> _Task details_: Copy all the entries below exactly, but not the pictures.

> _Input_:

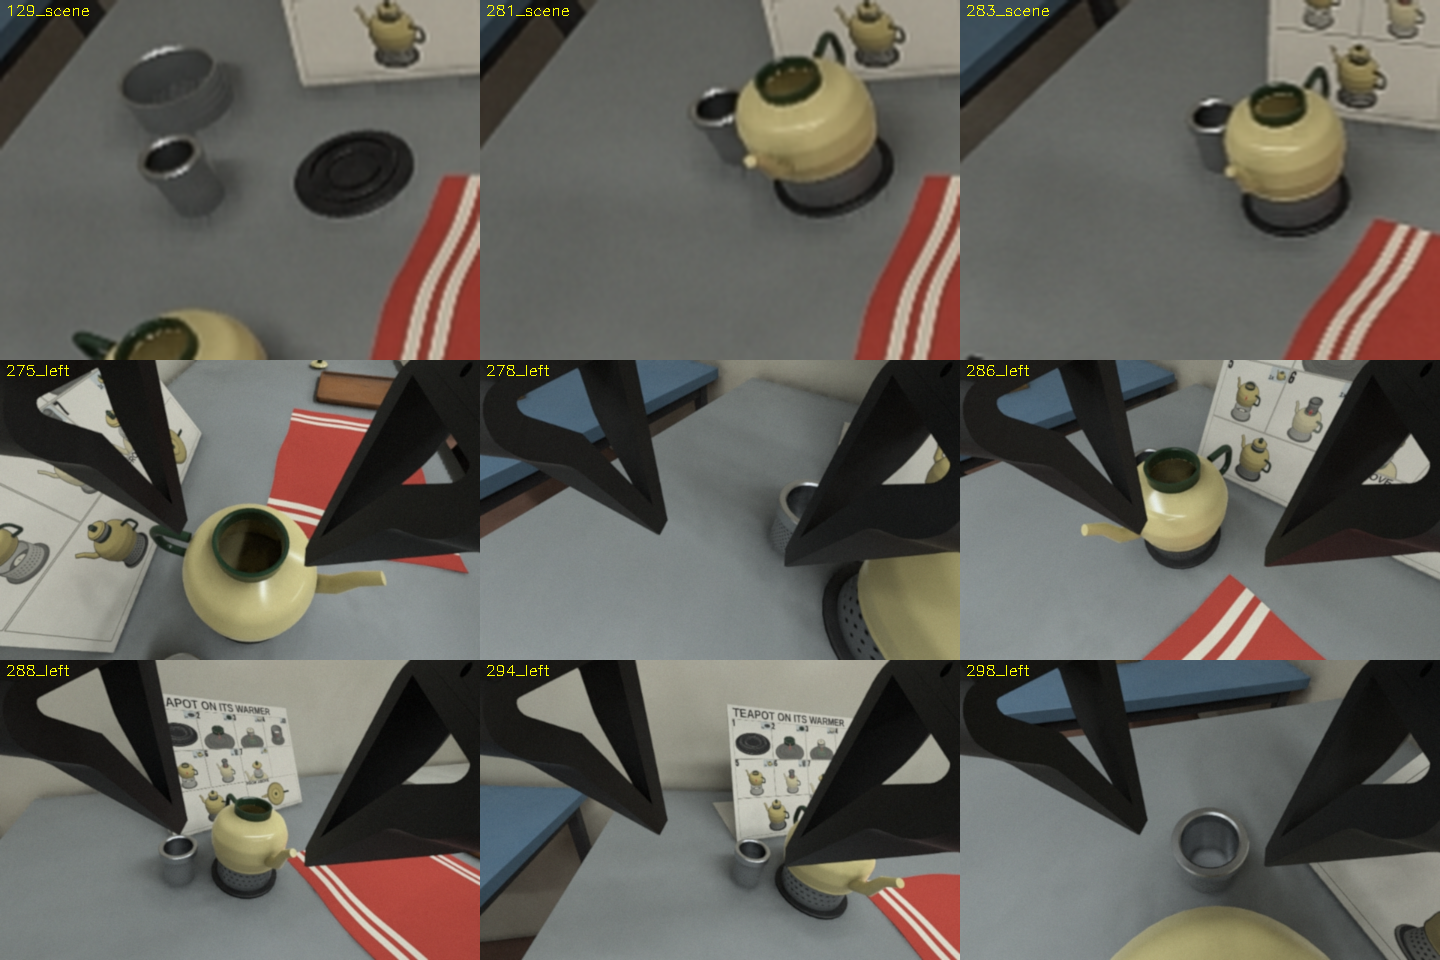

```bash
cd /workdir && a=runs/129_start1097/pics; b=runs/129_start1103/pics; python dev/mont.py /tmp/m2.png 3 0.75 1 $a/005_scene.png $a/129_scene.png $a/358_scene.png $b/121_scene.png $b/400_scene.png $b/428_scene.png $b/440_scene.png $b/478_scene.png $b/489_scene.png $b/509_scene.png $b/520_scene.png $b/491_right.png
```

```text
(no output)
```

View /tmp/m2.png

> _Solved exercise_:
```bash
cd /workdir && a=runs/129_start1097/pics; b=runs/129_start1103/pics; python dev/mont.py /tmp/m2.png 3 0.75 1 $a/005_scene.png $a/129_scene.png $a/358_scene.png $b/121_scene.png $b/400_scene.png $b/428_scene.png $b/440_scene.png $b/478_scene.png $b/489_scene.png $b/509_scene.png $b/520_scene.png $b/491_right.png
```

```text
(no output)
```

View /tmp/m2.png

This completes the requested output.